今までの体制とは違う新たな在り方ということで、正純の政治家としての素質に関する描写も気になりました。あの辺の彼女の父、正信たちの会話はアニメではカットされてるんですよね。正信は正純には自分たちのような暫定議会としての政治家の資質はないと指摘しつつも、その一方で王に正当性を与える「宰相」としての才能を見出しました。これもまた、今までの武蔵には必要のなかった才能であり、現状打破のための新たな力として描かれていると思います。
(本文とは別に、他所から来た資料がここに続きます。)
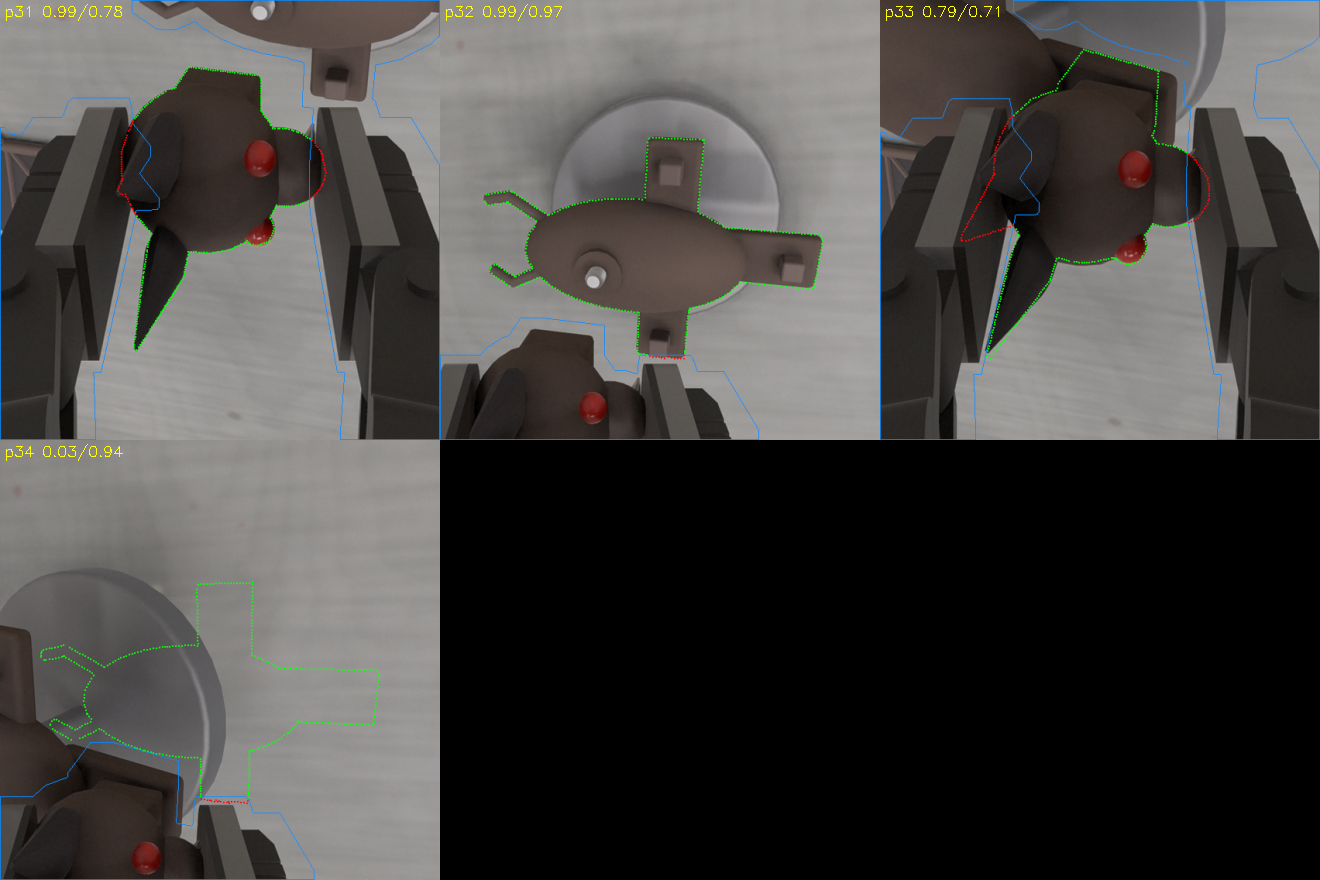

「王道」の話に戻ります。ここではトーリを武蔵の王として語ってきましたが、元々の王であるヨシナオもまた間違いなく武蔵の王なんですね。彼はトーリたちと比べればずっと保守的ではあるけど、常に彼なりに民のためを思って行動してきた。
彼の性質として、すべてを自分ひとりで背負いすぎるというものがありますね。これは「全力の他人任せ」であるトーリとは対照的で、平行線です。
しかし、武蔵の権限の半分をトーリたちに委譲するという彼の決断がなければあの場での正当性は得られなかった。彼の王道もまた、保守的であるがゆえに武蔵に必要だったし、革新性だけが取り立たされているわけではないのです。
そもそも平行線の物語ですから、どちらか一方だけを持ち上げ他方を否定する物語展開にはできない構造になってますね。この縛りで物語を組むってめちゃくちゃ大変な気がしますが、この点を徹底していける自信があるのでしょう。

とまあ大小様々な、それこそ私だってまだまだ気付いていないテーマがあって、それらが根底に流れている作品だからこその骨太なストーリーが楽しめる作品なわけです。
今後の展開で気になる点としては、武蔵のもう一人の王であるホライゾンが感情を取り戻していくにつれまた違った王としての在り方を示してくれるんじゃないか、という所ですね。設定的に、話が進むにつれ彼女のキャラは確立していくわけですから最も成長が期待できるキャラクターと言えるでしょう。